В темпе напялив свое кинематографическое платье, я уложила волосы во вполне приемлемую для 1937 года прическу, выписала пропуск на указанную сестрой дату, впрыгнула в немного великоватые туфли и, взяв в руки сумку с липовыми документами, пошла наверх к Натанычу.
Увидев меня в проеме своей двери, гений научной мысли присел на корточки, хлопнул ладонью по коленке и закричал:
– Ба! Да это кого ж я вижу у себя в гостях?! Скажите, вы к нам прямиком из театра Мейерхольда? И какую таки пьесу вы собираетесь играть в моем клоповнике?
Я оттолкнула его и чинно прошествовала вглубь квартиры.

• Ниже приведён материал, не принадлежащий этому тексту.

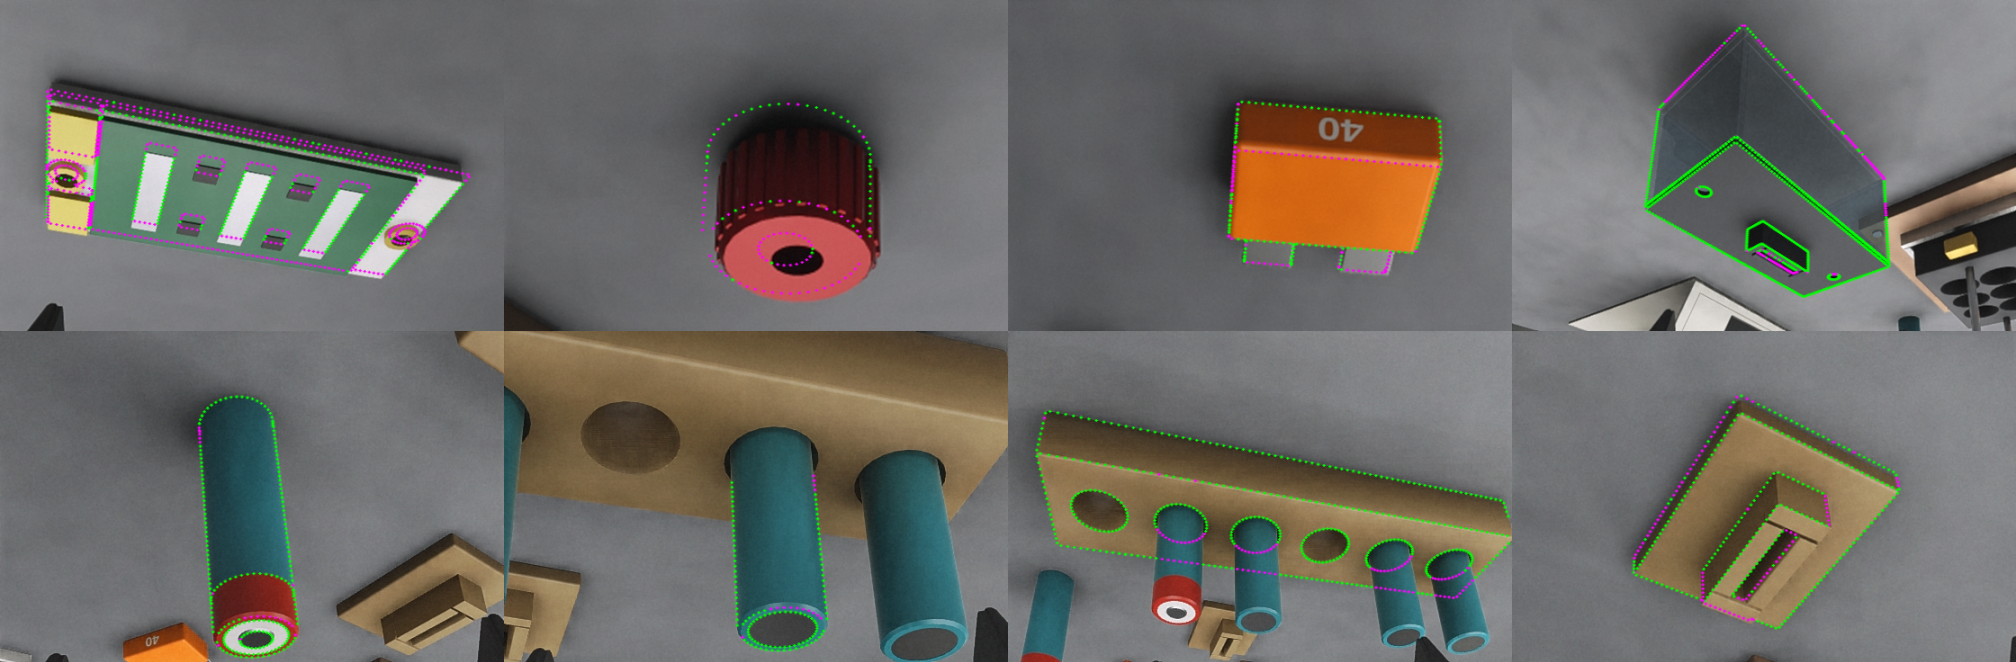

– Хватит дурить. Пора делать первый шаг к светлому будущему! Запрягай своих компьютерных коней и отправляй меня вот сюда! – Я ткнула ему в нос листок из Галиного блокнота и два поддельных документа.
Натаныч манерно схватился за сердце, застучал пузырьком корвалола по краю ликерной рюмки и, упав на продавленный диван, выдохнул:
– Ну почему, почему в 1937 год? Почему все-таки к Сталину? Почему по таким сомнительным пропускам? И зачем тебе, в конце-то концов, этот проклятый социализм со всеми его извращениями? Неужели ты хочешь превратить наше справедливое демократическое общество в северокорейский кошмар?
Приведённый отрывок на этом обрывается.